#EditorProblems

I used this hashtag in a tweet about a perennial editorial irritant and figured I’d make it into a one-framer:

Editor getting infuriated; shakes fists at her computer. Text says, "Look up whether a word should be capitalized. All instances in defining entry begin sentences."

Once I made the blank, I immediately found other uses for it—recurring #EditorProblems that probably don’t merit their own strip:

Editor getting infuriated; shakes fists at her computer. Text says, "Check facts in a manuscript. Discover huge swaths of plagiarism." Editor getting infuriated; shakes fists at her computer. Text says, "Run a search using author's awkward term to see if it's common in their field. All examples are from the author's own work."Play along! Here’s a blank:

Editor Problems blank. Download this one and make your own!

 

11 thoughts on “#EditorProblems”

  1. Spend twenty minutes carefully crafting a query about an incomprehensible passage. Discover that you now understand the passage and can simply edit it.

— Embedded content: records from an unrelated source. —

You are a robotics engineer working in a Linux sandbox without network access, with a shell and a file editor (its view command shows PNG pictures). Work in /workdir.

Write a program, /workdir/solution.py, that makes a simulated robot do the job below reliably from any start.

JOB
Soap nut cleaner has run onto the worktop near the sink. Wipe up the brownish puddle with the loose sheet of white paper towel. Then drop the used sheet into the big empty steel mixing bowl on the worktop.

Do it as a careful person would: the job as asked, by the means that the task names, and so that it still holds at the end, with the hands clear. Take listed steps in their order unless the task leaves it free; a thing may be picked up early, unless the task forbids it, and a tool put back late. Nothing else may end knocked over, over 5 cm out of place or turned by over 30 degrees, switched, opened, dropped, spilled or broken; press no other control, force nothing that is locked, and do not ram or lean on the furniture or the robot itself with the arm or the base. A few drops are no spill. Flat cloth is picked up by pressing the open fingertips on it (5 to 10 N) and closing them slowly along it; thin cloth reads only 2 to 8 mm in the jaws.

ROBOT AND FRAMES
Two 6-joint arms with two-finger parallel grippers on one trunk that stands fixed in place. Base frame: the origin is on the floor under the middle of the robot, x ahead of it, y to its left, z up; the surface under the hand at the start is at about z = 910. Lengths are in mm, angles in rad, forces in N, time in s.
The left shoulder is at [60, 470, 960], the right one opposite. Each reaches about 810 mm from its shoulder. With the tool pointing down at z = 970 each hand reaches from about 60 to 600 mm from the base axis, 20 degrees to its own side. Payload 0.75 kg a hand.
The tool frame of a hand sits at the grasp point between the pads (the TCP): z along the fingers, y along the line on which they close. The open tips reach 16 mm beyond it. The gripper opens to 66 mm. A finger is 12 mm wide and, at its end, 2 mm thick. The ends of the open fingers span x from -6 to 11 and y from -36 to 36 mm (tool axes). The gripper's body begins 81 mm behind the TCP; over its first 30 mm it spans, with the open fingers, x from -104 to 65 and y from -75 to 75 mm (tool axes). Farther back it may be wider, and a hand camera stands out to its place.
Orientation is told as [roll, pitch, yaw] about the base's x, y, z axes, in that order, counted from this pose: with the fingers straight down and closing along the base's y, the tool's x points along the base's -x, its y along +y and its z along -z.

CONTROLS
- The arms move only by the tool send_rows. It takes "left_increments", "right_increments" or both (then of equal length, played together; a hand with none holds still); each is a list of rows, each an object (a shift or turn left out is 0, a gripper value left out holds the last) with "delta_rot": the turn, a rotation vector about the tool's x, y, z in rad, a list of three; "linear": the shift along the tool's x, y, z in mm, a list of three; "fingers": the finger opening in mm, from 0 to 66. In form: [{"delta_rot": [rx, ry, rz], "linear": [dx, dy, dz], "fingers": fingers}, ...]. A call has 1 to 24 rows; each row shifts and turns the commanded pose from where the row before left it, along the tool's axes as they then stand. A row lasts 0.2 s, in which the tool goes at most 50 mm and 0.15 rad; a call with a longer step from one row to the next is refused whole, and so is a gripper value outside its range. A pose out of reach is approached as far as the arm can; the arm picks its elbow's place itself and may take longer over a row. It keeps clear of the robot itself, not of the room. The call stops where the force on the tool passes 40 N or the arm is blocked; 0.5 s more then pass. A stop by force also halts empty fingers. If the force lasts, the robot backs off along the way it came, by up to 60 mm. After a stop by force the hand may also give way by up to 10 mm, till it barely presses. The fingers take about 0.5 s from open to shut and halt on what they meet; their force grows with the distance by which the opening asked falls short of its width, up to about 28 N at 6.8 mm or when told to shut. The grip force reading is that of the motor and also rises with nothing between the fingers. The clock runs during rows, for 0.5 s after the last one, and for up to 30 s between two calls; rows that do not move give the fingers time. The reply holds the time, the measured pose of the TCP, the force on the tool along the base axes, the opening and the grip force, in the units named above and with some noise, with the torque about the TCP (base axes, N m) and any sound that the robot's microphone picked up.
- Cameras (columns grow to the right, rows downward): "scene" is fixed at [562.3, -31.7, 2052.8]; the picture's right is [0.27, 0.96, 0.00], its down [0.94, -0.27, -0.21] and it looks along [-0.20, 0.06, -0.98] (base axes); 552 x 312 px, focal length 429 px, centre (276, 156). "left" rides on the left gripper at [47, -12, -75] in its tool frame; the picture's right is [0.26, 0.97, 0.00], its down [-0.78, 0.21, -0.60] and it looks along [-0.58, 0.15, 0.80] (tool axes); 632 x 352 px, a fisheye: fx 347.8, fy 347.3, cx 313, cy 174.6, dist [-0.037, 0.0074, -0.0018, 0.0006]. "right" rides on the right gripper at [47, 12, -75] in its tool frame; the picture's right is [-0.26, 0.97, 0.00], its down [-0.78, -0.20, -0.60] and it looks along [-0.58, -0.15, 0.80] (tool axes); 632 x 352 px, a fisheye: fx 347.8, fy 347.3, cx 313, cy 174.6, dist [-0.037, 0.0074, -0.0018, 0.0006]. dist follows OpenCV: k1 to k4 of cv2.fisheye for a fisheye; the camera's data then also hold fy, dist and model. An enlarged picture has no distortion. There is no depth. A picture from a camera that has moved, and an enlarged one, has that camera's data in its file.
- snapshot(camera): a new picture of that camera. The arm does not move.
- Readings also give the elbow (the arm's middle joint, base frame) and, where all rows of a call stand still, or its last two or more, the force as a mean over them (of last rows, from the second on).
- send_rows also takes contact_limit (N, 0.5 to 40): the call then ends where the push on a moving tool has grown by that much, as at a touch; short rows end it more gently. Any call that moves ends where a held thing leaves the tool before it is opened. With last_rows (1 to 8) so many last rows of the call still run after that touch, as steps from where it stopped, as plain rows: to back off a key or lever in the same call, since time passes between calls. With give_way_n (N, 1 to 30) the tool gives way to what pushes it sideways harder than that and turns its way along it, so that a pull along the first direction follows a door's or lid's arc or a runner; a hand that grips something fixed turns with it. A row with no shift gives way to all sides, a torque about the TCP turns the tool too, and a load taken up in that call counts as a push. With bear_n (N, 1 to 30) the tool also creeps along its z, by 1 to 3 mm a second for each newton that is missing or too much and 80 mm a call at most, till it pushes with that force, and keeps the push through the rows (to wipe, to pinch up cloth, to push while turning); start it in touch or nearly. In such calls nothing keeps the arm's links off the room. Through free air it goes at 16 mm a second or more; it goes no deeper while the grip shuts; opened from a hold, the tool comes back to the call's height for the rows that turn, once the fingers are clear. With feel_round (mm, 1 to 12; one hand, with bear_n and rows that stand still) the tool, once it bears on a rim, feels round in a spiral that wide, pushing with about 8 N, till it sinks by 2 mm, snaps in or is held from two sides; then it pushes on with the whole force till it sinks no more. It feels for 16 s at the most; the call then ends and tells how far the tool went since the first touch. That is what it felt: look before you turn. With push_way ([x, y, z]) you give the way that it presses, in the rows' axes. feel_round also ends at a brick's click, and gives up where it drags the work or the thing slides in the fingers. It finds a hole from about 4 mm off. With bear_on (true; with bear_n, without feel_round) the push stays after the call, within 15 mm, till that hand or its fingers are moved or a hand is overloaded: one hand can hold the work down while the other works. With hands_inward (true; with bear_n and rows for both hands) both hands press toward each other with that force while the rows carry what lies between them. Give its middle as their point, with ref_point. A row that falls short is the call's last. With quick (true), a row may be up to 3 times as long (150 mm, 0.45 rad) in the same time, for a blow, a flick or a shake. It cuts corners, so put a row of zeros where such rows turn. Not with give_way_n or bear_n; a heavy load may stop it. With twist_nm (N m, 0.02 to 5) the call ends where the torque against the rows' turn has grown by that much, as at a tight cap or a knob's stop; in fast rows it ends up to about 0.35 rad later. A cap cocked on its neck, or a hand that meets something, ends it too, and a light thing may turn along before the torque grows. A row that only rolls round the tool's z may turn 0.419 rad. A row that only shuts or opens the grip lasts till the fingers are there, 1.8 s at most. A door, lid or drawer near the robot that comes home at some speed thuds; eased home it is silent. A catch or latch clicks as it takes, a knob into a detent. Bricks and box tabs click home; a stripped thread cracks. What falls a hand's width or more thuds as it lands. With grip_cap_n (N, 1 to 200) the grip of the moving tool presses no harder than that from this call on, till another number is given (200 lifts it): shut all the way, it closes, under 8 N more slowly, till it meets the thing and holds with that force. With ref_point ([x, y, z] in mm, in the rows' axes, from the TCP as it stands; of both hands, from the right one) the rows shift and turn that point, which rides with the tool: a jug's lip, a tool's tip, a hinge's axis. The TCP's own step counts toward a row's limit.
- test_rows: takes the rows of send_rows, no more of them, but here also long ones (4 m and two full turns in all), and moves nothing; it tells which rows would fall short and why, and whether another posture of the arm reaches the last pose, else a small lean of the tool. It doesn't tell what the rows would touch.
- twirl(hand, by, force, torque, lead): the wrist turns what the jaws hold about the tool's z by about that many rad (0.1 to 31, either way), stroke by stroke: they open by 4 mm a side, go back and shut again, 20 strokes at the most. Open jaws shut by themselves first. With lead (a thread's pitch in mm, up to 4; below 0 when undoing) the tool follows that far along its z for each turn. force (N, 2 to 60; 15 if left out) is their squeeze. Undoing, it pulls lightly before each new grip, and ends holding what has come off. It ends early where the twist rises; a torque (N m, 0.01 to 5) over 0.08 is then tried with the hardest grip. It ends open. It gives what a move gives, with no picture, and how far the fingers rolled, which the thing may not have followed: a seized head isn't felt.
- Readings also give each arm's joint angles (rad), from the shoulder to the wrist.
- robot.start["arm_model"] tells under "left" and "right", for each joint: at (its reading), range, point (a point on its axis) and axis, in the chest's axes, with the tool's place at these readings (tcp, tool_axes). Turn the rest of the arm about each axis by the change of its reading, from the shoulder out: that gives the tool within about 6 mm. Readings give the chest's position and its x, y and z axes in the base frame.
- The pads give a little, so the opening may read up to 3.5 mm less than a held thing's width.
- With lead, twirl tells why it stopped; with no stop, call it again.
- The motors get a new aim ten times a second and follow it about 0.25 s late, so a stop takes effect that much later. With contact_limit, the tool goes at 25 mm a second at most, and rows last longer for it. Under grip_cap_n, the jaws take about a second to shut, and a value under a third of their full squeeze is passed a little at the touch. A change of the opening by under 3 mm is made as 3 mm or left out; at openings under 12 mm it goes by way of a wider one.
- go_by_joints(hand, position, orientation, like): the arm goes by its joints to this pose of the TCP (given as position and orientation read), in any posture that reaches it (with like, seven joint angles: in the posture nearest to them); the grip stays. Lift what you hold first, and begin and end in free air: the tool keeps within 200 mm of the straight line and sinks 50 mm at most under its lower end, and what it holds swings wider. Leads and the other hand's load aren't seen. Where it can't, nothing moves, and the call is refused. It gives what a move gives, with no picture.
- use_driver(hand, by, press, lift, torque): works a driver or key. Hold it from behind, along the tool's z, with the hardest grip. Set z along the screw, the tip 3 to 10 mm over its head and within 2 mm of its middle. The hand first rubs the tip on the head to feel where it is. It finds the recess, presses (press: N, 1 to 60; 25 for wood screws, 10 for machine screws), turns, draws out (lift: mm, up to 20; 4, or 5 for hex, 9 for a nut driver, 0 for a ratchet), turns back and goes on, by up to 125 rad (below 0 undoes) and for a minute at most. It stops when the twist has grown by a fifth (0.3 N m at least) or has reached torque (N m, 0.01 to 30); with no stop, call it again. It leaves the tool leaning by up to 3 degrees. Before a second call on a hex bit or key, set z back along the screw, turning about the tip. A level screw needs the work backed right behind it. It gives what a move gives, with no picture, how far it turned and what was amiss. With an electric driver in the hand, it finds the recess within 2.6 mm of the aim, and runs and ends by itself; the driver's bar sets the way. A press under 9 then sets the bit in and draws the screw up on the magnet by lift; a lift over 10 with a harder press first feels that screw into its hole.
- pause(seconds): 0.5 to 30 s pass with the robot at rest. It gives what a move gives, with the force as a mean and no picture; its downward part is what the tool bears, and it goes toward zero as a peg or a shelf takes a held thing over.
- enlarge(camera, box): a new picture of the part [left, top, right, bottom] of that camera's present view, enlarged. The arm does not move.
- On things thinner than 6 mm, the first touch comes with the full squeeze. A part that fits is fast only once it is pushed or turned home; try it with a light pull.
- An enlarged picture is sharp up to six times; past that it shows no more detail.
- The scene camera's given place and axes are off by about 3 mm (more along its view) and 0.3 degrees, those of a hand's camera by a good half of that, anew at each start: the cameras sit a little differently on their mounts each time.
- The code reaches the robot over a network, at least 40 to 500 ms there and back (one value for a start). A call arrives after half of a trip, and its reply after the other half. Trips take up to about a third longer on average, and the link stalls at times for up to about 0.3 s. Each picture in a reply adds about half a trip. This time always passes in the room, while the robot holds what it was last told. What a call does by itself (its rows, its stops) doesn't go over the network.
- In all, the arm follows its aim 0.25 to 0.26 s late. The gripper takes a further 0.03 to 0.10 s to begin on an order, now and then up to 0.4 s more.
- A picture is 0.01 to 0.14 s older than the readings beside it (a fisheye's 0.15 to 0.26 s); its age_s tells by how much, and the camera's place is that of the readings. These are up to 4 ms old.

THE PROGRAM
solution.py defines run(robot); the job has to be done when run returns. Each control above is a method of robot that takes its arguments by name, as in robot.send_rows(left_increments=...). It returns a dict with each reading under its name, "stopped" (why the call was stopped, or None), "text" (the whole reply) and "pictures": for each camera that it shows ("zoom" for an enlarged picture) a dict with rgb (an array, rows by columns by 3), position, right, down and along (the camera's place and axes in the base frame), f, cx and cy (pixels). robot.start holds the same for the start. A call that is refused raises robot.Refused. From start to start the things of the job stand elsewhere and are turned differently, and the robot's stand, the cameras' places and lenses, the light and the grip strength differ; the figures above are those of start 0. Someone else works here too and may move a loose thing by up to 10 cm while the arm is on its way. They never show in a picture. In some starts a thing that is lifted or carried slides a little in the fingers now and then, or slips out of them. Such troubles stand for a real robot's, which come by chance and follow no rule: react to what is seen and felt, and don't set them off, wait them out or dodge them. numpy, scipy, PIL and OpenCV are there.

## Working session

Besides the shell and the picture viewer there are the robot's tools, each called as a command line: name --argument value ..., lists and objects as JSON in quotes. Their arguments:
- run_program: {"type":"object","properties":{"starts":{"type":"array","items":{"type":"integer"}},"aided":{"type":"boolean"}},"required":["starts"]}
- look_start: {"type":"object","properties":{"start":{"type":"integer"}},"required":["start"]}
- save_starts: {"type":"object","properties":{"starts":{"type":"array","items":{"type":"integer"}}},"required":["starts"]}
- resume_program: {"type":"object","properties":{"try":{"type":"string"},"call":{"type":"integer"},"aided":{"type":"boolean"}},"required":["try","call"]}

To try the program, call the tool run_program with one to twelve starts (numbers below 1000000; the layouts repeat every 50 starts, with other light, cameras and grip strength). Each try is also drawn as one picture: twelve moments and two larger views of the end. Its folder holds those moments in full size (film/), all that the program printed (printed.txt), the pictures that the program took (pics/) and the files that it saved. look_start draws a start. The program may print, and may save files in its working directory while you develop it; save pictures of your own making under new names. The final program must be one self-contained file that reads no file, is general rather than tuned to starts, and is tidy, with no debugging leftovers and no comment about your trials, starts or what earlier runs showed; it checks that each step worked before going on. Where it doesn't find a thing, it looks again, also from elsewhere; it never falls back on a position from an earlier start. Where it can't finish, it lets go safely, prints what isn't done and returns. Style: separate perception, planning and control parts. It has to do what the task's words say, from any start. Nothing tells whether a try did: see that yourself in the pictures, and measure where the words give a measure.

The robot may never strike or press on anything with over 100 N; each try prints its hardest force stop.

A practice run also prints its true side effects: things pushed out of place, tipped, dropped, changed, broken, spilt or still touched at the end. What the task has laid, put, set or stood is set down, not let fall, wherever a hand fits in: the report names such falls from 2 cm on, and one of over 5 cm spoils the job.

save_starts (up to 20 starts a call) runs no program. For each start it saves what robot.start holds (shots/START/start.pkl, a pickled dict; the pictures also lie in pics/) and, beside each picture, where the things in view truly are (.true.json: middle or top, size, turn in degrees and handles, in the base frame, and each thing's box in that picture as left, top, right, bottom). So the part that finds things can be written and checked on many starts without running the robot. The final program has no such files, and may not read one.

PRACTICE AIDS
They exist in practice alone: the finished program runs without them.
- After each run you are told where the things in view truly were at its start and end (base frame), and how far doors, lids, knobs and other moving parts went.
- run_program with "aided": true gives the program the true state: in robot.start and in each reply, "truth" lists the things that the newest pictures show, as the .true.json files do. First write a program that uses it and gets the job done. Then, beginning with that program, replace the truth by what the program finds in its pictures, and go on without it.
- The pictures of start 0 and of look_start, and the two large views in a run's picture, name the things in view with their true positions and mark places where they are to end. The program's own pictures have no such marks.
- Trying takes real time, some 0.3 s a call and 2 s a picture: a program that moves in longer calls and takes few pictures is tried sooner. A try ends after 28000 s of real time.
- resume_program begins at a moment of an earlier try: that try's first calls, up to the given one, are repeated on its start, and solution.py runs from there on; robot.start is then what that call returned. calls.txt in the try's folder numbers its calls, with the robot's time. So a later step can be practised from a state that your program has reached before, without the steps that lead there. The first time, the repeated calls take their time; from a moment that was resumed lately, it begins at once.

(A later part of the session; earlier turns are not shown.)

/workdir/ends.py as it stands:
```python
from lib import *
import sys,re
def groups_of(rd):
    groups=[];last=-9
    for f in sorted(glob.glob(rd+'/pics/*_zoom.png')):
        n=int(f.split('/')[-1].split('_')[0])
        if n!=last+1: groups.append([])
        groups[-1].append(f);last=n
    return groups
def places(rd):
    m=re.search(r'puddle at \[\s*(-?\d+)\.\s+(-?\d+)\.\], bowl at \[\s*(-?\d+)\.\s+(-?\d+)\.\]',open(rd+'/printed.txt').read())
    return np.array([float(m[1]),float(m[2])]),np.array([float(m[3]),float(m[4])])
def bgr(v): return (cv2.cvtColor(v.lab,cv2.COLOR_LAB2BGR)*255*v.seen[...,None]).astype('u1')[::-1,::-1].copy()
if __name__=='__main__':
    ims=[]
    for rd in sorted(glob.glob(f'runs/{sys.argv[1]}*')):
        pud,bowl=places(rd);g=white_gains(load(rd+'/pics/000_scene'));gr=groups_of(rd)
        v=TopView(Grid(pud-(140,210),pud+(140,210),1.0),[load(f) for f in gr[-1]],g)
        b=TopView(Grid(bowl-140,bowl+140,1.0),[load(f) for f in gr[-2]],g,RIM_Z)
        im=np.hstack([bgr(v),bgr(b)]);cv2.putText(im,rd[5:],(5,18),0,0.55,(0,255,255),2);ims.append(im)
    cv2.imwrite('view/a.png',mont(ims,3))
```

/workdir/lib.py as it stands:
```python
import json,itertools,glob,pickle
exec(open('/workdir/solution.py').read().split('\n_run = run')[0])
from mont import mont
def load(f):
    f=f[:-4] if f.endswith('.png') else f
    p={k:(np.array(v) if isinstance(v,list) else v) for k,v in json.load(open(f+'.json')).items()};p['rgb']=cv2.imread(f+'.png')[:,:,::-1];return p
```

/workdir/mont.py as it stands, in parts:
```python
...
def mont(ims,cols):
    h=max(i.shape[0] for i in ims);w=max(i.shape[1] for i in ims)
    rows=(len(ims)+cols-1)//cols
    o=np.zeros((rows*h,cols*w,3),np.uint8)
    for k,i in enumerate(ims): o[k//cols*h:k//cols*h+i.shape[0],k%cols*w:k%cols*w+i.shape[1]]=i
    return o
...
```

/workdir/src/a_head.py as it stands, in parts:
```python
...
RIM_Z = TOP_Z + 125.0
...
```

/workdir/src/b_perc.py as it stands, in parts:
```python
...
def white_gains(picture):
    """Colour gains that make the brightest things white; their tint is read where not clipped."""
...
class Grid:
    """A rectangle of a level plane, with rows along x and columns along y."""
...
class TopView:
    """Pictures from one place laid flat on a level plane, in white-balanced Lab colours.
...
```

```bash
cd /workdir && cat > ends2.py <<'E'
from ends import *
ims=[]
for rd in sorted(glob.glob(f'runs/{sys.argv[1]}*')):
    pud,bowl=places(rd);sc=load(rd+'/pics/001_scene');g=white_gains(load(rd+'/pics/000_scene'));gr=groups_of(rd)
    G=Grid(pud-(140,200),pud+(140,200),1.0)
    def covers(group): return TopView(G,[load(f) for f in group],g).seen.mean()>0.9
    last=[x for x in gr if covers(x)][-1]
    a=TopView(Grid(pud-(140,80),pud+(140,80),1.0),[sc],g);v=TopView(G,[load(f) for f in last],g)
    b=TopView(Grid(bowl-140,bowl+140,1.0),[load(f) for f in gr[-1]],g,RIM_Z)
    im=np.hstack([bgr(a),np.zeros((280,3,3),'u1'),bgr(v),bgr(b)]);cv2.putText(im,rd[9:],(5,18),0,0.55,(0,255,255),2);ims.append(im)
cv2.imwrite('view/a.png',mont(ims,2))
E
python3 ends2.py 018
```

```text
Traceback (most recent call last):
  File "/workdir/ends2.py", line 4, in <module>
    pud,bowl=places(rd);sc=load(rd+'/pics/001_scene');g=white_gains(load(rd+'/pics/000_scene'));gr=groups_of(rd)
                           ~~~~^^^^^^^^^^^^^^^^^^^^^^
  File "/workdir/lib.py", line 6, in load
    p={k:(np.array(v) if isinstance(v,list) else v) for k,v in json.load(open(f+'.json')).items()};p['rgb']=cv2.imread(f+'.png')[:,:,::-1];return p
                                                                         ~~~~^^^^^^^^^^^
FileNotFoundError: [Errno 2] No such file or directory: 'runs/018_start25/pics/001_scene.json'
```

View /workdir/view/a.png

    1. Sandra–in my world (software) there’s actually a name for the phenomenon you mention: rubber duck debugging. There is of course a Wikipedia article about it.

      (Sorry to hijack this otherwise focused commentary. 🙂 )

      1. Mike – Thanks for the “rubber duck” information. I often have to force myself not to correct a usage or grammar issue that intuitively seems wrong until I can explain to myself why it is an error. Explaining it to the author in plain English is its own can of worms.

    2. Oh, this one, yes, Sandra!

      Of course, really, that’s not a problem but a win. But, the perfectly crafted, clear yet tactful query that gets trashed! I should have a bunch of wee picture frames just to honour them in.

      Ed’A

      1. Frames: yes! 😉 (Full disclosure: I have been known to save some of these queries, and even to find uses for them.)